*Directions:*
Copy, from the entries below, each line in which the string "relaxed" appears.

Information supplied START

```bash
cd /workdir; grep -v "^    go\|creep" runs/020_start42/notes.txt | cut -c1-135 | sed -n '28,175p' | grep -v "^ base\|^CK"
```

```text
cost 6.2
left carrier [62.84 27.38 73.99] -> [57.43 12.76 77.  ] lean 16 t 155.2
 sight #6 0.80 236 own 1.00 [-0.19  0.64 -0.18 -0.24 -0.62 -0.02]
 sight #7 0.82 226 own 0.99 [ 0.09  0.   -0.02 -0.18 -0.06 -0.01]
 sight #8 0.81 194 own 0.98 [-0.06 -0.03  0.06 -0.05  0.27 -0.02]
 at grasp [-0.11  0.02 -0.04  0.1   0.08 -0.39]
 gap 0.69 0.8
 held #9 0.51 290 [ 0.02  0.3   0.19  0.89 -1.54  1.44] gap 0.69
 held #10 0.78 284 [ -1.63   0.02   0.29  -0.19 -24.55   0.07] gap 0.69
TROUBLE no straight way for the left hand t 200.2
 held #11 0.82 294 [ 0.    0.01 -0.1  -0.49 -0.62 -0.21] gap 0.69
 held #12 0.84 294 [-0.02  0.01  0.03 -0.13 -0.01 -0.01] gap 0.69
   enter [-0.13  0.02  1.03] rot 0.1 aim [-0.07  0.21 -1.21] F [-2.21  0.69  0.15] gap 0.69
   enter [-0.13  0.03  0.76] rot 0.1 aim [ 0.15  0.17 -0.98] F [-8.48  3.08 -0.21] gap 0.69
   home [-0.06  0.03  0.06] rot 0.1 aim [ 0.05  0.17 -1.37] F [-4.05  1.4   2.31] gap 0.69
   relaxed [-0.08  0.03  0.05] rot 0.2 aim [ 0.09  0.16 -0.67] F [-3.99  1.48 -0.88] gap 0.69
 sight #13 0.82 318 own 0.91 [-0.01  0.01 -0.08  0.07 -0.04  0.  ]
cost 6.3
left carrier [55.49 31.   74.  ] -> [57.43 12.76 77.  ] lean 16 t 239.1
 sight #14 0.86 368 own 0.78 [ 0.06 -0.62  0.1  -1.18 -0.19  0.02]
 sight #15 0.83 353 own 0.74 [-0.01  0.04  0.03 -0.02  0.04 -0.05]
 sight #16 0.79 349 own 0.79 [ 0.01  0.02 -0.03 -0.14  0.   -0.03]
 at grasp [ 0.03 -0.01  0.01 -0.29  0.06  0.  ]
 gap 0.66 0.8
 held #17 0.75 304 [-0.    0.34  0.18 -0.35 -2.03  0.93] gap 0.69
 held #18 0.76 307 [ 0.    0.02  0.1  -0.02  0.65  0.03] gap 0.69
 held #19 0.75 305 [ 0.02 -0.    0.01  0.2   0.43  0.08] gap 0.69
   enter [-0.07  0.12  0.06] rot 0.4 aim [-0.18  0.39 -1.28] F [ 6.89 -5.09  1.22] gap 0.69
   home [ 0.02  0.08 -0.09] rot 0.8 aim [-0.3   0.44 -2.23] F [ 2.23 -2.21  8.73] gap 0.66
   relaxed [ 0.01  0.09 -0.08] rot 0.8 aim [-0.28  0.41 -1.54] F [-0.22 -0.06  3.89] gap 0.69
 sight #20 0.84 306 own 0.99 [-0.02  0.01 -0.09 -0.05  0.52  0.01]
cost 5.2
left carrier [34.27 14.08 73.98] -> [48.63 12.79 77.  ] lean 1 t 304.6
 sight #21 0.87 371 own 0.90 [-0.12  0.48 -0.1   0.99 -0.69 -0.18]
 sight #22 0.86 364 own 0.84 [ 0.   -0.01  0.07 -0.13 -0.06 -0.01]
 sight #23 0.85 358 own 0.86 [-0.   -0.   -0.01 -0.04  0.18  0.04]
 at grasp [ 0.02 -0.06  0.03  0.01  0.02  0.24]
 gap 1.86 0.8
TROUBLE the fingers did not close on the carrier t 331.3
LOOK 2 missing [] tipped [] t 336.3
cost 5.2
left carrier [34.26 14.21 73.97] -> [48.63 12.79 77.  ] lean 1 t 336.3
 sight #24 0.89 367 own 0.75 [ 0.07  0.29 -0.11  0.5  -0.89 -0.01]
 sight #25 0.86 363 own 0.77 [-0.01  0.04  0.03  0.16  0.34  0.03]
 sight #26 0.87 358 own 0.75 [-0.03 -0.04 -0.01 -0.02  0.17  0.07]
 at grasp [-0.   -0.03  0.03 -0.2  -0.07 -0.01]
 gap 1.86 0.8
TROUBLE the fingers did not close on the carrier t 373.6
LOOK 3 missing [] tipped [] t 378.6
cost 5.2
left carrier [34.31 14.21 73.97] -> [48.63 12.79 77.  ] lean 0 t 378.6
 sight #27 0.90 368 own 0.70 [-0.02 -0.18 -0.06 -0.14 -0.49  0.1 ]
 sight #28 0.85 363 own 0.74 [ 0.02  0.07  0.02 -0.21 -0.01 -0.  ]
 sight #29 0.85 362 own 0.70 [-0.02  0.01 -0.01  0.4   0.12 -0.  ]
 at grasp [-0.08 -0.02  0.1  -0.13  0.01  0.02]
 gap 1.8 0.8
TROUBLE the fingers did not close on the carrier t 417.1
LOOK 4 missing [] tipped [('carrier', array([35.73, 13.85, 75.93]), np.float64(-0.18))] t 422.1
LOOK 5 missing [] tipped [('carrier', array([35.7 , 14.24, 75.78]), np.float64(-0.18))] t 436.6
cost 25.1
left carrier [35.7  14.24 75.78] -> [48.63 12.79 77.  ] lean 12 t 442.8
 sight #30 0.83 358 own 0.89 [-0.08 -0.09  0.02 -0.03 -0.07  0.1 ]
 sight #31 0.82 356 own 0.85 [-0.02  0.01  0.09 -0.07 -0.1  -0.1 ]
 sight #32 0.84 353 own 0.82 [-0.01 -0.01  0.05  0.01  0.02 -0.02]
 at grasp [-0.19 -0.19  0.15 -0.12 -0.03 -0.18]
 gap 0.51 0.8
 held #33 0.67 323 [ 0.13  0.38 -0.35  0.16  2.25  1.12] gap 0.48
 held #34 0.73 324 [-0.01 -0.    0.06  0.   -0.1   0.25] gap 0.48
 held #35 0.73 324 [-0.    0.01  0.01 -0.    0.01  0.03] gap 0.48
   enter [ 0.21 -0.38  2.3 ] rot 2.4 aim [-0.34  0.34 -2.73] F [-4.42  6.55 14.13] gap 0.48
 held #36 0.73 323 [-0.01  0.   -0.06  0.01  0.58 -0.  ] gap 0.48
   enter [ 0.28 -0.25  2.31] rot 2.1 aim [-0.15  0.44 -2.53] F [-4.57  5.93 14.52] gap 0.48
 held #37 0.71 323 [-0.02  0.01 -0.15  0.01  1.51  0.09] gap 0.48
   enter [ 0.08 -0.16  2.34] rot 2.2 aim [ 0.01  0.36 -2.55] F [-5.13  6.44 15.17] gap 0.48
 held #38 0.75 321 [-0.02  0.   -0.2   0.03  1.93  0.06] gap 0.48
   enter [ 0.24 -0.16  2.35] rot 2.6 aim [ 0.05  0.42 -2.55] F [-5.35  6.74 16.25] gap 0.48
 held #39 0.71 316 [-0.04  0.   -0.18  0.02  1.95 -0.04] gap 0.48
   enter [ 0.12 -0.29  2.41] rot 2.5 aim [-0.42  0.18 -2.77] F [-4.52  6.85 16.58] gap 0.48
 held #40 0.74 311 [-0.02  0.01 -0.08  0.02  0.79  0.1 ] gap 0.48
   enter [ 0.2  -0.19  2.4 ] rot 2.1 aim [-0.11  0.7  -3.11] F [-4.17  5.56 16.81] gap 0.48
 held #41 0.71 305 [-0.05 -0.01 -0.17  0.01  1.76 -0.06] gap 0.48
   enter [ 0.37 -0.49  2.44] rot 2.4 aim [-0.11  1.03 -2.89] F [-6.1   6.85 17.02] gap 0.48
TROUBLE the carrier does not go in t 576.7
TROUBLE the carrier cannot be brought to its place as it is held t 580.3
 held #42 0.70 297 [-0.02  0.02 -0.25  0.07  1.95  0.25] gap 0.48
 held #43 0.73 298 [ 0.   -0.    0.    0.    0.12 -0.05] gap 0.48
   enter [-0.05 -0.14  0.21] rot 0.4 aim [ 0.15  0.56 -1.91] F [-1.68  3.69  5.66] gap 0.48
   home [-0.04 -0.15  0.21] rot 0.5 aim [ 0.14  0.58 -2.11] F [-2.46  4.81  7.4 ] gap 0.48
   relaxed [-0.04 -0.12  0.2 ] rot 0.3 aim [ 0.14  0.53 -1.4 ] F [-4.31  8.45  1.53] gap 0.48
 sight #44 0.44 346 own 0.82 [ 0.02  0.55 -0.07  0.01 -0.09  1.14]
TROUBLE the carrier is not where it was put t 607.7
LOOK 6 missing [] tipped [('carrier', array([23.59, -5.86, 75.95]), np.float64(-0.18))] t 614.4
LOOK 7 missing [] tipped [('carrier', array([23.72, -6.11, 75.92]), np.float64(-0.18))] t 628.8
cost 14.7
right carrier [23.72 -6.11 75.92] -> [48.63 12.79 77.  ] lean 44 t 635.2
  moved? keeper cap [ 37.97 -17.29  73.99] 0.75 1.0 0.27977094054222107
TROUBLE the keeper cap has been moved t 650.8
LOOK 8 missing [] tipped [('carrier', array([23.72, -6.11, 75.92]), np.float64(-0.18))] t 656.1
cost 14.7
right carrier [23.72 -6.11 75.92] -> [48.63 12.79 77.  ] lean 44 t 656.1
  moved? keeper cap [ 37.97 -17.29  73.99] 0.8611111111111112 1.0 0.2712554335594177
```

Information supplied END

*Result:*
   relaxed [-0.08  0.03  0.05] rot 0.2 aim [ 0.09  0.16 -0.67] F [-3.99  1.48 -0.88] gap 0.69
   relaxed [ 0.01  0.09 -0.08] rot 0.8 aim [-0.28  0.41 -1.54] F [-0.22 -0.06  3.89] gap 0.69
   relaxed [-0.04 -0.12  0.2 ] rot 0.3 aim [ 0.14  0.53 -1.4 ] F [-4.31  8.45  1.53] gap 0.48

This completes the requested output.